Maria regardait par la fenêtre les champs blancs que cerclait le bois solennel; la ferveur religieuse, la montée de son amour adolescent, le son remuant des voix familières se fondaient dans son coeur en une seule émotion. En vérité, le monde était tout plein d'amour ce soir-là, d'amour profane et d'amour sacré, également simples et forts, envisagés tous deux comme des choses naturelles et nécessaires; ils étaient tout mêlés l'un à l'autre, de sorte que les prières qui appelaient la bienveillance de la divinité sur des êtres chers n'étaient guère que des moyens de manifester l'amour humain, et que les naïves complaintes amoureuses étaient chantées avec la voix grave et solennelle et l'air d'extase des invocations surhumaines.

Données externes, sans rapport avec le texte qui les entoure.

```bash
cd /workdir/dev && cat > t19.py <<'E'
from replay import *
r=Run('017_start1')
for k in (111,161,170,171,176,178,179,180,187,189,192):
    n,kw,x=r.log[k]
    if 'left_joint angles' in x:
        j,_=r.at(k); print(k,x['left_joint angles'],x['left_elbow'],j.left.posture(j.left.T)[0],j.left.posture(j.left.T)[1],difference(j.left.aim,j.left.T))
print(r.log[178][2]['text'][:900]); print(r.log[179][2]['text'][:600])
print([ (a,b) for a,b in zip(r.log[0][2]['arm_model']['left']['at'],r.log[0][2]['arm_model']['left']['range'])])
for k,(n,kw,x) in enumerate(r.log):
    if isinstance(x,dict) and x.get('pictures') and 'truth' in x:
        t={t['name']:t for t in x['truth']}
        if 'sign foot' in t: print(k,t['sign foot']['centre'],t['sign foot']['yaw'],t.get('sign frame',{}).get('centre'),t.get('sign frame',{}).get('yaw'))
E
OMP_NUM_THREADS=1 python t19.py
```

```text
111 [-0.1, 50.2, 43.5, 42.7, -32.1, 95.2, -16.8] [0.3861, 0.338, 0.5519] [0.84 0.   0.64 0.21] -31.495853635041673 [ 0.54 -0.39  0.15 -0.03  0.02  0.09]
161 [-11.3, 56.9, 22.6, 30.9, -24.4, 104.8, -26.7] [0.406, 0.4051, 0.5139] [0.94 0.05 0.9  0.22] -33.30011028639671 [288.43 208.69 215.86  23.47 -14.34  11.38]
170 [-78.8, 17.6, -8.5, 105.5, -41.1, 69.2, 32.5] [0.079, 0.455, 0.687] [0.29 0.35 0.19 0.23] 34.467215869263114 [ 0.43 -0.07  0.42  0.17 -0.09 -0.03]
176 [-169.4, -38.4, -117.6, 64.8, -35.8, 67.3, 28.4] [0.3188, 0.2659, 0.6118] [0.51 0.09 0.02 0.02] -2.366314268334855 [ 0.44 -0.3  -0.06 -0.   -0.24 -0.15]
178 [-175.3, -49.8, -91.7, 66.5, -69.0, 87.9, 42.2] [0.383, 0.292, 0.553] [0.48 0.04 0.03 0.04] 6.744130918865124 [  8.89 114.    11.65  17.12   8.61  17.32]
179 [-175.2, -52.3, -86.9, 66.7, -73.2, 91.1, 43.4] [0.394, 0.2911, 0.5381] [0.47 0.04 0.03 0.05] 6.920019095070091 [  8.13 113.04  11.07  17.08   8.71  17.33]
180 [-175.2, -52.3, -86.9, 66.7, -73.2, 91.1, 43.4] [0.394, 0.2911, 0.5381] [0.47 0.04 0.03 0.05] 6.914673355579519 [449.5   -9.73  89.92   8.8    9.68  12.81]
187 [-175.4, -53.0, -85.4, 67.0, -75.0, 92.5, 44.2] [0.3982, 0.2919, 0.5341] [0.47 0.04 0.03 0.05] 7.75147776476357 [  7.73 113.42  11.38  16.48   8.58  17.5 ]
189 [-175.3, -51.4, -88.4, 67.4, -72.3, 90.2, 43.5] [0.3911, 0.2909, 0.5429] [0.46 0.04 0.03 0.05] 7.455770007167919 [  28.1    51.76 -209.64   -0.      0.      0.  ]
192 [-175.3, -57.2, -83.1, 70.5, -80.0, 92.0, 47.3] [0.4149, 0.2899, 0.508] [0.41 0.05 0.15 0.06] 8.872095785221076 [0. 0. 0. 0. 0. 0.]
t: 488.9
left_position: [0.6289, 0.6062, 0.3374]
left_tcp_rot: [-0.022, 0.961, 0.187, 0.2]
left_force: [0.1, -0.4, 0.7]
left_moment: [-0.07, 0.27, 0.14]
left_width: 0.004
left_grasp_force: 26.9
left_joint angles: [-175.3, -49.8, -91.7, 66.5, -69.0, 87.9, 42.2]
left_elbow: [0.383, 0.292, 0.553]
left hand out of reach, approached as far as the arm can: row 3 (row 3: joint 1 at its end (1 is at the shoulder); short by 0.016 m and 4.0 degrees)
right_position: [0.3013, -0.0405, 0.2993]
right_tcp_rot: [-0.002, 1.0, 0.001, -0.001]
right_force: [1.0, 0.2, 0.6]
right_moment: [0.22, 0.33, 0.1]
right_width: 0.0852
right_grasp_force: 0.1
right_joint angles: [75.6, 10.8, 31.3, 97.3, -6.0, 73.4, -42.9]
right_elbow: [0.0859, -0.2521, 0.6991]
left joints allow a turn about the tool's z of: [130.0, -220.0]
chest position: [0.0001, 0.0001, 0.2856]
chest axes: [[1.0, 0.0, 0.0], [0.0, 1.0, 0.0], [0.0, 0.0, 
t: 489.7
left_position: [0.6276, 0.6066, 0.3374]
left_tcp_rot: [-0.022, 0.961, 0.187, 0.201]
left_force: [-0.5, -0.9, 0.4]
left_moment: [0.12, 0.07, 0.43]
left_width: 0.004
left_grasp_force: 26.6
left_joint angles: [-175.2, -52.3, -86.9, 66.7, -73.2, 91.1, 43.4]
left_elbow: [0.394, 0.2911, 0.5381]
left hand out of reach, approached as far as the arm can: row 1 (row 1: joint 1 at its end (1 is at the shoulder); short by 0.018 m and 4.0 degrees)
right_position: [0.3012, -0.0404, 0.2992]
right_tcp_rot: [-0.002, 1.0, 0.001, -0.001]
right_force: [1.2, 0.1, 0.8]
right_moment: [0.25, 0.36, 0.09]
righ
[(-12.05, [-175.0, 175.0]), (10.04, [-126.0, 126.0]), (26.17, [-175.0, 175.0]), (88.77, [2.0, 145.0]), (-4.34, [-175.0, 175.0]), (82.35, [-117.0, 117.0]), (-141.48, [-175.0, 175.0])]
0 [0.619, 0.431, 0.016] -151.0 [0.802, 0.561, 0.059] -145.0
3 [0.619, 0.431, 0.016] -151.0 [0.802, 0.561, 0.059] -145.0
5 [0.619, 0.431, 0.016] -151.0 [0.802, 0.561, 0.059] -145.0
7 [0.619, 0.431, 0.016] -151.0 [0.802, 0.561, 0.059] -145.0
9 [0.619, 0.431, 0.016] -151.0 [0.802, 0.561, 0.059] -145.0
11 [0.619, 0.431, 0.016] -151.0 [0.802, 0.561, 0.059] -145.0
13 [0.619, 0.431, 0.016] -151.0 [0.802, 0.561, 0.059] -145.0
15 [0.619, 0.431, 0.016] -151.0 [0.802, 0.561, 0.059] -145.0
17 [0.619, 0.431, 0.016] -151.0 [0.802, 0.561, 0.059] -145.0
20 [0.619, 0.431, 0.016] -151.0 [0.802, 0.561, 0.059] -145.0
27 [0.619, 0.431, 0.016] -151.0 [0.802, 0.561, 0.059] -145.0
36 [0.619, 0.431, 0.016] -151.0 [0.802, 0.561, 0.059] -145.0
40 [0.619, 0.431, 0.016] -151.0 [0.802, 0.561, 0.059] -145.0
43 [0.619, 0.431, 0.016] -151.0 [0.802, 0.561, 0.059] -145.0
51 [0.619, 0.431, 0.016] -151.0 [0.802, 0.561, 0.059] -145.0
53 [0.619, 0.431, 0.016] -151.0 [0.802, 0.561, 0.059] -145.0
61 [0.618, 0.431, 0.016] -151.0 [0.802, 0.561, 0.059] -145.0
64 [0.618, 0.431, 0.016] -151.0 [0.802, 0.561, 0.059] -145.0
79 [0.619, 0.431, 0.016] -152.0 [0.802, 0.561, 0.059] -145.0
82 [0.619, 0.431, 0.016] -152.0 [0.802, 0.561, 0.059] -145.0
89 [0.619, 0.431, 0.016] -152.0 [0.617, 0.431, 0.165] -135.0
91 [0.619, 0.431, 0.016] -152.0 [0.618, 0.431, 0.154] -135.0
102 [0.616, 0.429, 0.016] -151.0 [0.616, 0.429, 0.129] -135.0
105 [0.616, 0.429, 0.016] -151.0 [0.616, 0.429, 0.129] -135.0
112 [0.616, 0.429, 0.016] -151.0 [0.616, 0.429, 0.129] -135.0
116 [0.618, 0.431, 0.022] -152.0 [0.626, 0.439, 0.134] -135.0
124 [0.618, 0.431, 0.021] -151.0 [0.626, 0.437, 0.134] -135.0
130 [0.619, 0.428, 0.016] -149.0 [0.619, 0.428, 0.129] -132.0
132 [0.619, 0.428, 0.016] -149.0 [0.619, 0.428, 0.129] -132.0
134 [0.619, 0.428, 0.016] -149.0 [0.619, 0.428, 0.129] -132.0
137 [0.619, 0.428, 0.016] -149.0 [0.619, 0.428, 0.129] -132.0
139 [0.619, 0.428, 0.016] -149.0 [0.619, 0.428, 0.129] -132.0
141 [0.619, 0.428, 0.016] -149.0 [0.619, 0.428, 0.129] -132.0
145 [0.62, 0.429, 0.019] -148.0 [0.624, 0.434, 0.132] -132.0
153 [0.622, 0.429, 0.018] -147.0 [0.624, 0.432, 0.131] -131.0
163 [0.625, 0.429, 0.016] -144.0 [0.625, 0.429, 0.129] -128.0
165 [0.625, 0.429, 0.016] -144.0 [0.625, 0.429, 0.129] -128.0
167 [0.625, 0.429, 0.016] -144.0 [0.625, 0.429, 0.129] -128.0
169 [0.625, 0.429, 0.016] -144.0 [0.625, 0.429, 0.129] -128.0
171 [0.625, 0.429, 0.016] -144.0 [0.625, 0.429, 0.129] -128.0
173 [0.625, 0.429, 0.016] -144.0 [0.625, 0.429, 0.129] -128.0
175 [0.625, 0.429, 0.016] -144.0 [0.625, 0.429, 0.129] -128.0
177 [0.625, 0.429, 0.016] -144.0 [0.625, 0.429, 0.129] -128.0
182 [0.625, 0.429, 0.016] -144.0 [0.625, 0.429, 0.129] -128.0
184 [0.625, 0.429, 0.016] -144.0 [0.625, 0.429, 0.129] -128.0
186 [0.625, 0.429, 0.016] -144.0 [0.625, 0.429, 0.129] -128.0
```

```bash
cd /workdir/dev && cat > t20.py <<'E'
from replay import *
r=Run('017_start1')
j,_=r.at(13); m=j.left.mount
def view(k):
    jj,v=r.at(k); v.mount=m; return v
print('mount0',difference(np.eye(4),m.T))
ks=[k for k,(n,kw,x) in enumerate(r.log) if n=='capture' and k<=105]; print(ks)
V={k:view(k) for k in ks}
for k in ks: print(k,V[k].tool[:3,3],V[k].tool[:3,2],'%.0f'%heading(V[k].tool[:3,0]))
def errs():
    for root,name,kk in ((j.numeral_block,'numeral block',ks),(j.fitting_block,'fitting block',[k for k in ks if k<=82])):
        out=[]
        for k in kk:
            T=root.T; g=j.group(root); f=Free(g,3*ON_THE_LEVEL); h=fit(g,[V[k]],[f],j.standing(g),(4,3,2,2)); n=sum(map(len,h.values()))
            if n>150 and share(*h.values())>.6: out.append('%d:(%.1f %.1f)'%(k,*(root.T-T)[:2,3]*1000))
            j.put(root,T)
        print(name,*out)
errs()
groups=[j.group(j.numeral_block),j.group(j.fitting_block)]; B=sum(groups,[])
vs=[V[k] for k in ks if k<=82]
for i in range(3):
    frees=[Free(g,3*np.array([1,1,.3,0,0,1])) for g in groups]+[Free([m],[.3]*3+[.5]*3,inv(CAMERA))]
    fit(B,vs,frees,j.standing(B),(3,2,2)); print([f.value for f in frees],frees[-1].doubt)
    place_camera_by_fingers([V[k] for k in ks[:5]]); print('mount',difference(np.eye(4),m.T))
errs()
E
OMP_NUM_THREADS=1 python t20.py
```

...je voudrais que la rose Fût encore au rosier, Et que le rosier même À la mer fût jeté. Il y a longtemps que je t'aime, Jamais je ne t'oublierai...
«Je vous salue, Marie, pleine de grâce...»
La chanson finie, Maria avait machinalement repris ses prières avec une ferveur renouvelée, et de nouveau les Ave s'égrenèrent.
La petite Alma-Rose, endormie sur les genoux de son père, fut déshabillée et portée dans son lit; Télesphore la suivit; bientôt Tit'Bé à son tour s'étira, puis remplit le poêle de bouleau vert; le père Chapdelaine fit un dernier voyage à l'étable et rentra en courant disant que le froid augmentait. Tous furent couchés bientôt, sauf Maria.
- Tu n'oublieras pas d'éteindre la lampe?
- Non, son père.
Elle l'éteignit de suite, préférant l'ombre, et revint s'asseoir près de la fenêtre et récita ses derniers Ave. Quand elle eut terminé, un scrupule lui vint et une crainte de s'être peut-être trompée dans leur nombre, parce qu'elle n'avait pas toujours pu compter sur les grains de son chapelet. Par prudence elle en dit encore cinquante et s'arrêta alors, étourdie, lasse, mais heureuse et pleine de confiance, comme si elle venait de recevoir une promesse solennelle.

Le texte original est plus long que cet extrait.